It’s always good to see Justin Wolfers get national exposure,
and he has a
great piece on the op-ed page of the NYT today, about the NBA betting scandal.
His insight is that it’s a lot easier and cost-free to cheat if you’re not affecting
the outcome of the game, and you’re only affecting something unimportant such
as whether or not a certain team beats the point spread. He writes:
We have seen similar scandals in other sports, including football, soccer
and cricket. The common thread in each case has been the existence of large-scale
betting on immaterial outcomes, like the point spread, or how many combined
points the two teams will score, or the winner of a meaningless “dead
rubber” in cricket, a game that takes place at the end of a best-of-five
series after one team has already won three games…
To the corrupt participants, point shaving feels like a victimless crime.

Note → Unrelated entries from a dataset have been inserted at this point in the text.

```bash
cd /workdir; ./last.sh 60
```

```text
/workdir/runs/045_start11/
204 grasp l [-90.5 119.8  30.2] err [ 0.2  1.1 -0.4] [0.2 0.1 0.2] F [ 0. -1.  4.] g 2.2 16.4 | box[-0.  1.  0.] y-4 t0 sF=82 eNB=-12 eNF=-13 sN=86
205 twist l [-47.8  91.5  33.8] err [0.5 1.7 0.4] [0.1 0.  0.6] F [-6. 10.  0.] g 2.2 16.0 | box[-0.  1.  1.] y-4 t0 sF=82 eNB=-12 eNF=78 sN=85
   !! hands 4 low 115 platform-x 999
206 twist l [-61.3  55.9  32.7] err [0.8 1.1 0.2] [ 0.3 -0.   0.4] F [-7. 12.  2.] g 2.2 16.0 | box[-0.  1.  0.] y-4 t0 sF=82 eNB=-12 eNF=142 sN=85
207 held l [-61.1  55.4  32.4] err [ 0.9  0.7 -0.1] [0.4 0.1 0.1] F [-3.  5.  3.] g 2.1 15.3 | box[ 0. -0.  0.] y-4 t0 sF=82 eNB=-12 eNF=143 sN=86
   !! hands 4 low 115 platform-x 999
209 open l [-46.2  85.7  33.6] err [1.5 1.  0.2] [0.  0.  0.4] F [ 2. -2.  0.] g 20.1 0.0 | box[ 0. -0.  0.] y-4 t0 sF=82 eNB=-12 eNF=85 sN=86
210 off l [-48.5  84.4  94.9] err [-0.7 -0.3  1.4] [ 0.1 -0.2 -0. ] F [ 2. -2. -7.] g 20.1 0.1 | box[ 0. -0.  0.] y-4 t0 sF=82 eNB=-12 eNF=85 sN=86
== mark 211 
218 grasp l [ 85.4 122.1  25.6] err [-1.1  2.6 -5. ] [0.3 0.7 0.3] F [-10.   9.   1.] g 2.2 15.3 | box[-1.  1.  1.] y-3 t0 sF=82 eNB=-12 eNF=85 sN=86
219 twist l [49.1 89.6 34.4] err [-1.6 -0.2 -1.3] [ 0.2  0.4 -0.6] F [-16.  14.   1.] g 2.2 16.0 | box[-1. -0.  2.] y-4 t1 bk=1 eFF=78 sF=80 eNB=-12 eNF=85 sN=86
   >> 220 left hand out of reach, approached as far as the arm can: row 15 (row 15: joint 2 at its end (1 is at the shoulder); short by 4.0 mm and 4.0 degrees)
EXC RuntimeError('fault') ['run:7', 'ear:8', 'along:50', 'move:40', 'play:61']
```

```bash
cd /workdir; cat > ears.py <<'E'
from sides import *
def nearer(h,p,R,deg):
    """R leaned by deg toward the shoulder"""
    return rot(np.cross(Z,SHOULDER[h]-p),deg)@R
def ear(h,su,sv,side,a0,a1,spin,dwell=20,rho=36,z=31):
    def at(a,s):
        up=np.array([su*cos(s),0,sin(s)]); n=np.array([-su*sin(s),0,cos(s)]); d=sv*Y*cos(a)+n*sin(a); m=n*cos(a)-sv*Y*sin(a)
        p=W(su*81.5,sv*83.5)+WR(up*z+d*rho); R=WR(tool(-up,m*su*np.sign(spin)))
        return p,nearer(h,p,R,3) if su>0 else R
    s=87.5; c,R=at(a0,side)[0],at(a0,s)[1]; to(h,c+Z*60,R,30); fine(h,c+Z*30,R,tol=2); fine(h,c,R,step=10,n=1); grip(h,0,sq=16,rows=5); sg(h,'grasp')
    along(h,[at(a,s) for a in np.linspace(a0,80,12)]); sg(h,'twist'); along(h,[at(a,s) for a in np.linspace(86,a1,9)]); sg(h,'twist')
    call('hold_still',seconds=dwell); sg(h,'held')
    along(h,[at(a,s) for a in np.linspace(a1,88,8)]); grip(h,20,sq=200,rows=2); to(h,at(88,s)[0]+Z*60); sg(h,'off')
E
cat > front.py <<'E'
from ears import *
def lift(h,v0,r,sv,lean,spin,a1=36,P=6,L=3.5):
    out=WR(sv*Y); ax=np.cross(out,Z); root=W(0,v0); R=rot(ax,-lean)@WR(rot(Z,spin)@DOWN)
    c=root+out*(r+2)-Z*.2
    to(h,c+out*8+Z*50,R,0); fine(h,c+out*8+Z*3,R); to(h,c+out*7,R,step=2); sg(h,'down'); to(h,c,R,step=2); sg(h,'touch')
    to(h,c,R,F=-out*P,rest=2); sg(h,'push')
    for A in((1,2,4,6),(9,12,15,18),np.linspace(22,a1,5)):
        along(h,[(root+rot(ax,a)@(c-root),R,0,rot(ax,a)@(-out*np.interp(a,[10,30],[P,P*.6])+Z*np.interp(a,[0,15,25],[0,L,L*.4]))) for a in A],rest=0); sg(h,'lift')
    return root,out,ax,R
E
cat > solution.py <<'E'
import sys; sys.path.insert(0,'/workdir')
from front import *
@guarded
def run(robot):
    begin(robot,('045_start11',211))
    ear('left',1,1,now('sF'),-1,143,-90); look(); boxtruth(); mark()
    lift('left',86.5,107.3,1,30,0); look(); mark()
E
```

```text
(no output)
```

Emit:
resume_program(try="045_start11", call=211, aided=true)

The same team, after all, still wins. And this ensures minimal scrutiny of
their actions.
Wolfers has a strong conclusion:
Legalizing wagering on which team wins or loses a particular game, while
banning all bets on immaterial outcomes like point spreads, would destroy
the market for illegal bookmakers and make sporting events less corruptible
by gamblers.
This makes perfect sense to me.
Wolfers also never comes out and says it, but given the fact that organized
crime is behind most illegal gambling, I wouldn’t be at all surprised to learn
that the point spread system has become so ubiquitous precisely because
it’s more susceptible to corruption. After all, my feeling is that from a demand-side
point of view, sports fans would rather bet on their team winning – the
important outcome – rather than betting on something unimportant like
a point spread.
(Related: Carl Bialik, in blog
and column
format.)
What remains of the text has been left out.